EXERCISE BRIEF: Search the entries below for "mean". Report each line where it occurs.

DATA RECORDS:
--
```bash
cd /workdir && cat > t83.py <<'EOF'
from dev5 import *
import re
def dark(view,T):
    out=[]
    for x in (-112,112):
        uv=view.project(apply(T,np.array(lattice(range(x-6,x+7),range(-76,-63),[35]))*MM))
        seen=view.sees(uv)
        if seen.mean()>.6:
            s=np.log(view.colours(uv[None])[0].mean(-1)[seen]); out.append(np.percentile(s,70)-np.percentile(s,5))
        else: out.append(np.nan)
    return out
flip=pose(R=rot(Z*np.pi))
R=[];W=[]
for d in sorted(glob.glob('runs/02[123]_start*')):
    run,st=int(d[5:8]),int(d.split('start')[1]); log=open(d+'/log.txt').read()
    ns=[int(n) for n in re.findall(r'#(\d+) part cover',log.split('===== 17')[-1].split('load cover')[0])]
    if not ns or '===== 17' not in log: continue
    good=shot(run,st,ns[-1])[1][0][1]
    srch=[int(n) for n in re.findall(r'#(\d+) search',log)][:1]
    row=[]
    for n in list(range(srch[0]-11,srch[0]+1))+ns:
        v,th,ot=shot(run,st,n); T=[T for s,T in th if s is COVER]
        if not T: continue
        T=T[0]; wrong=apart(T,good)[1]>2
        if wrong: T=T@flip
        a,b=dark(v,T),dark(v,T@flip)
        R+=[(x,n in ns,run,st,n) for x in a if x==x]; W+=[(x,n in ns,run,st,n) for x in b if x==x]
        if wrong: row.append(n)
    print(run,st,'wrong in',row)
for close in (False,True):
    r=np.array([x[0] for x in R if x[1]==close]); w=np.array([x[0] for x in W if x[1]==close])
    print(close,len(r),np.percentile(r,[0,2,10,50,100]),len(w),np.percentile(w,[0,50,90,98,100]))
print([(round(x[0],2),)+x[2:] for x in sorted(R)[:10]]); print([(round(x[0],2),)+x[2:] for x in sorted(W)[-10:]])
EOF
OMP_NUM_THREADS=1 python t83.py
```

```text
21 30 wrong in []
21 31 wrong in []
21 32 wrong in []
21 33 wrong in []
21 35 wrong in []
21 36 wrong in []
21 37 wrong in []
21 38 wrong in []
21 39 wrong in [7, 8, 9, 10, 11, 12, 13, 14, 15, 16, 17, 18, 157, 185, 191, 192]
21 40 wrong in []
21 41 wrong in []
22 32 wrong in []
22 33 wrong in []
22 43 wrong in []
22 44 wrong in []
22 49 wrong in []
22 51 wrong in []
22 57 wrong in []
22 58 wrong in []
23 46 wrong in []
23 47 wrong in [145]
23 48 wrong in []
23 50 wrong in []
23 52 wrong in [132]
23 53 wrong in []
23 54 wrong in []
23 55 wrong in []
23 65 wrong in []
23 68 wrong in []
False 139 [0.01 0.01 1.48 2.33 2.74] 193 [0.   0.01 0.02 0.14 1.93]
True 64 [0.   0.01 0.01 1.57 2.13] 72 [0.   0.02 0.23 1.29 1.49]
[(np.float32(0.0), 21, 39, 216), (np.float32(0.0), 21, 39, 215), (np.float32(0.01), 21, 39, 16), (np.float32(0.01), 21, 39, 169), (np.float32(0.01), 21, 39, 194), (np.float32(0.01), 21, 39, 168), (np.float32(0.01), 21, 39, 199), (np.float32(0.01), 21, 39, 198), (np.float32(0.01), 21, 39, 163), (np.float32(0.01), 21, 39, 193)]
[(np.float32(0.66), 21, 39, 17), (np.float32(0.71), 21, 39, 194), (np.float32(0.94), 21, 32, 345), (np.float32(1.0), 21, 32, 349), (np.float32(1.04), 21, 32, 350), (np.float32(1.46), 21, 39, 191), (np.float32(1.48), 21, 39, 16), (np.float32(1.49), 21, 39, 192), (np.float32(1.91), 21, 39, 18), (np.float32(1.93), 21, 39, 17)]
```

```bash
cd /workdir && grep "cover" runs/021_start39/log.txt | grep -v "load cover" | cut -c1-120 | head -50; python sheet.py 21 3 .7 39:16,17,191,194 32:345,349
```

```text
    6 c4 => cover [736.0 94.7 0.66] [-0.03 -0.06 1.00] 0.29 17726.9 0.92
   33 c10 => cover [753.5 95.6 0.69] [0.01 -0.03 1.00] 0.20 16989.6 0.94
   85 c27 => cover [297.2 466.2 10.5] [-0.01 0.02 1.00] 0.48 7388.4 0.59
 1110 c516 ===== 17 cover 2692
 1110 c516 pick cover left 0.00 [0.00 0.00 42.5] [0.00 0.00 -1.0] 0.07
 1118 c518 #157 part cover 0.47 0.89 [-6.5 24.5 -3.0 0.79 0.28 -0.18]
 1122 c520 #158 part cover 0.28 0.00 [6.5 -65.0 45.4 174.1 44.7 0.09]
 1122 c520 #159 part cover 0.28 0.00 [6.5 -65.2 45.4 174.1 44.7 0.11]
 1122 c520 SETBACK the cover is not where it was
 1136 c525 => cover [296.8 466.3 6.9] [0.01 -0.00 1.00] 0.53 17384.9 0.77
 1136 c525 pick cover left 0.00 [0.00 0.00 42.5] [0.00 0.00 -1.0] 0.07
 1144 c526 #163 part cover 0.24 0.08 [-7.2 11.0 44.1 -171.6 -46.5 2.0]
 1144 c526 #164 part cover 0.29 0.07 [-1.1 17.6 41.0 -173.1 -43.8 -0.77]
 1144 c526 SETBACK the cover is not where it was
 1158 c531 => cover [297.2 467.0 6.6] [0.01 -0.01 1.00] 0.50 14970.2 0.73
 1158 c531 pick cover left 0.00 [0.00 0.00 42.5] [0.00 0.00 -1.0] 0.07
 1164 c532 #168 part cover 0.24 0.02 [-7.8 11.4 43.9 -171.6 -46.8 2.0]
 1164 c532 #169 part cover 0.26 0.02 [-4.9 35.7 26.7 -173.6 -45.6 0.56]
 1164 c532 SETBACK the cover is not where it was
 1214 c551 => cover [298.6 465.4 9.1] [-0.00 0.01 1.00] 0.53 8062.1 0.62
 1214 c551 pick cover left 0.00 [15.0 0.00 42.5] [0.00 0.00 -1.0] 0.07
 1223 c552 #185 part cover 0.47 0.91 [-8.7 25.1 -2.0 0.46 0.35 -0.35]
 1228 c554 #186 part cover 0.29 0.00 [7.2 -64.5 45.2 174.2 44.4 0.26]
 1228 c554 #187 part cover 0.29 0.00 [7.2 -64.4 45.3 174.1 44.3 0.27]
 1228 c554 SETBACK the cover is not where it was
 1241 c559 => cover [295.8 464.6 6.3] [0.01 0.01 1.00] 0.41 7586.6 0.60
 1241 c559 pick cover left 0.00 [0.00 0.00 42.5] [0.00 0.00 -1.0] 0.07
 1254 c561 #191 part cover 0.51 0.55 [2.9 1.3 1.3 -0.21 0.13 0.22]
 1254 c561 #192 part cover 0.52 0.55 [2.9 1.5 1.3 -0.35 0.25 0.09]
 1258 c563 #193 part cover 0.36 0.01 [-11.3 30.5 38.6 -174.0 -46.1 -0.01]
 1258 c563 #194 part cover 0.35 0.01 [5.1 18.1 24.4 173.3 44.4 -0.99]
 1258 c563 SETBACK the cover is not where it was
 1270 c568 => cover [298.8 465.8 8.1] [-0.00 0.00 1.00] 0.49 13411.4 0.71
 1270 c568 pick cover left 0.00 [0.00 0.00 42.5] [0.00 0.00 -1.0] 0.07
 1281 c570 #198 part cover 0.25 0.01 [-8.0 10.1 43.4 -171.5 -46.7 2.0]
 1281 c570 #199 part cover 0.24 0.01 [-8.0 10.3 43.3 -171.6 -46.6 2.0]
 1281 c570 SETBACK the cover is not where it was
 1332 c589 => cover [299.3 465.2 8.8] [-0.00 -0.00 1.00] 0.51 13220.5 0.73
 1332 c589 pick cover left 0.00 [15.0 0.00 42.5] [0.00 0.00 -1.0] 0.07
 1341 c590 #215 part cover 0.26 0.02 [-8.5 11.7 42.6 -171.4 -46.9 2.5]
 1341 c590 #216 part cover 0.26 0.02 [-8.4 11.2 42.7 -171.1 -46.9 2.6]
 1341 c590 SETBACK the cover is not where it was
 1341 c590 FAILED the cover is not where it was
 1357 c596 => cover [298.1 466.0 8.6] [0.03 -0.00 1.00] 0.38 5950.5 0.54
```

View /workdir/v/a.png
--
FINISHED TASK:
        if seen.mean()>.6:
            s=np.log(view.colours(uv[None])[0].mean(-1)[seen]); out.append(np.percentile(s,70)-np.percentile(s,5))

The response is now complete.